Throughout his life, Caravaggio can have known nothing more ghastly than the “Plague of San Carlo,” whose symptoms were shivering, shortness of breath, and a sense of unease, followed by a burning fever, purple tumors, and finally delirium. Fermo’s family lived in daily fear of being dragged off to a lazar house and ending in a plague pit. There were officials, robed in dingy scarlet, whose job it was to remove the sick and the dead, their carts heaped high with naked bodies and preceded by men who rang bells to warn of their approach. Throughout the stricken city, greasy smoke rose from the bonfires of infected clothes, dirty bedding, and discarded bandages. Houses were nailed up and marked with crosses to show that there were corpses inside. Everywhere was the all-pervading stench of putrefaction.

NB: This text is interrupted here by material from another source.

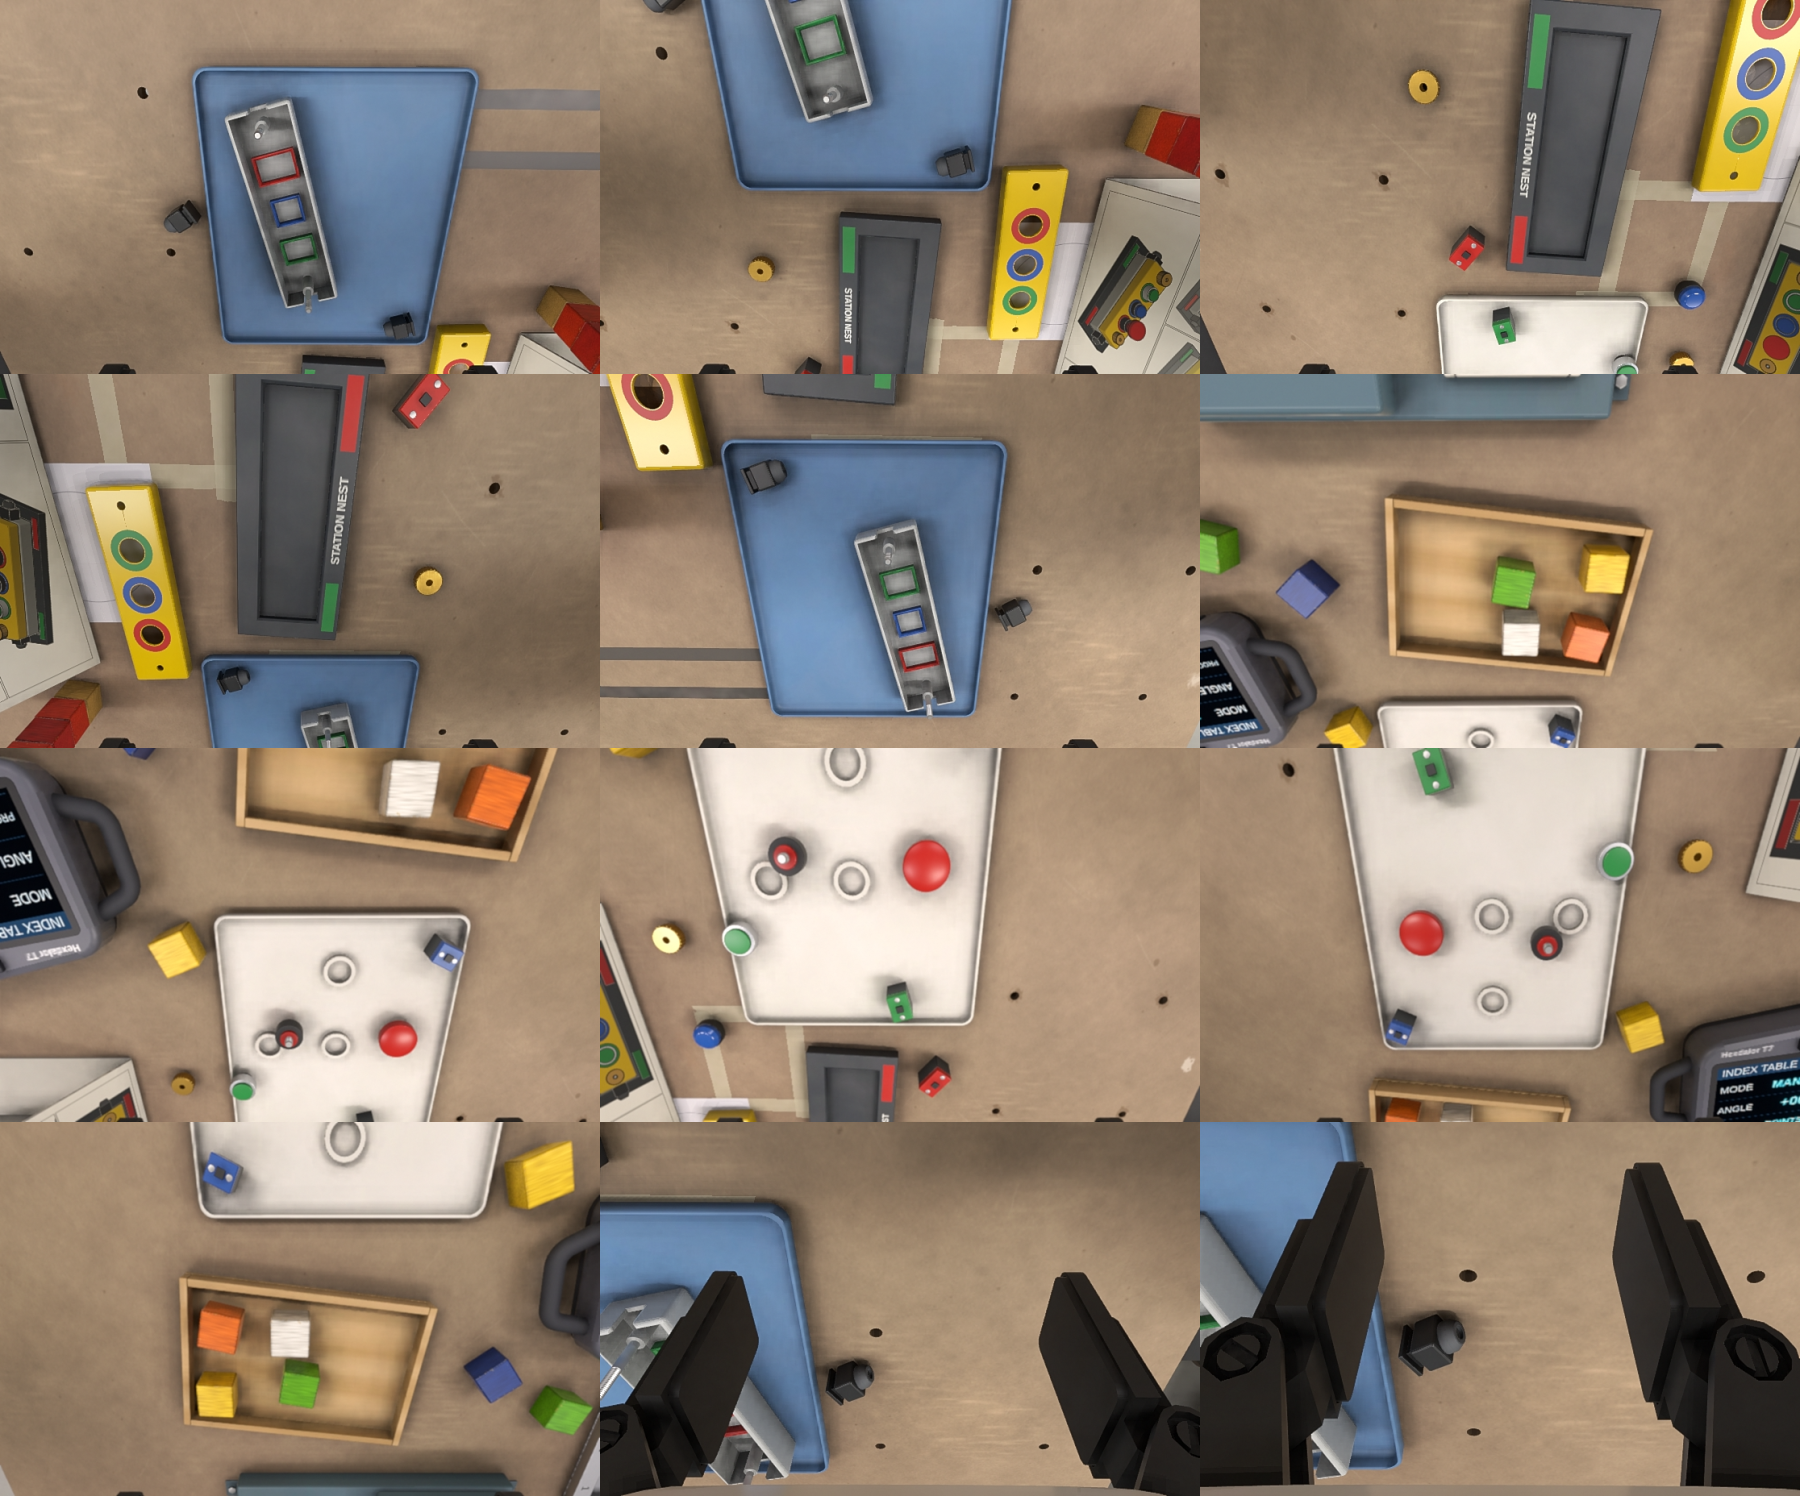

It was later believed that seventeen thousand died at Milan, and at least another seven thousand in the surrounding countryside. Agriculture and commerce collapsed. No one dared to work in the fields or the shops for fear of meeting the infected. A severe famine broke out. The archbishop
sold what was left of his gold and silver plate to buy food for the starving, ordering his servants to make clothes for the naked out of his tapestries.
Many of Fermo’s friends and neighbors must have been among the dead. During the summer of 1577 Fermo and his family finally managed to escape to their house at the Porta Folceria in Caravaggio, but the plague followed them. Presumably most of the town’s inhabitants ran away to live in the open country, but unfortunately the Merisi were not among them. Fermo died of the pestilence on 20 October 1577, without even time to make a will. Besides his father, Caravaggio lost his grandfather and his uncle, struck down on the same day as Fermo.
Caravaggio was six. All the men in his family had died, suddenly and horribly, after fourteen months of terror. The child can never have forgotten the doleful warning rung by the bellmen, or the sound made by the wheels of the dead cart as it trundled past his parents’ house in Milan, or when it came to take away his father’s corpse. Death appeared very early in Caravaggio’s life. He was shaped by the plague.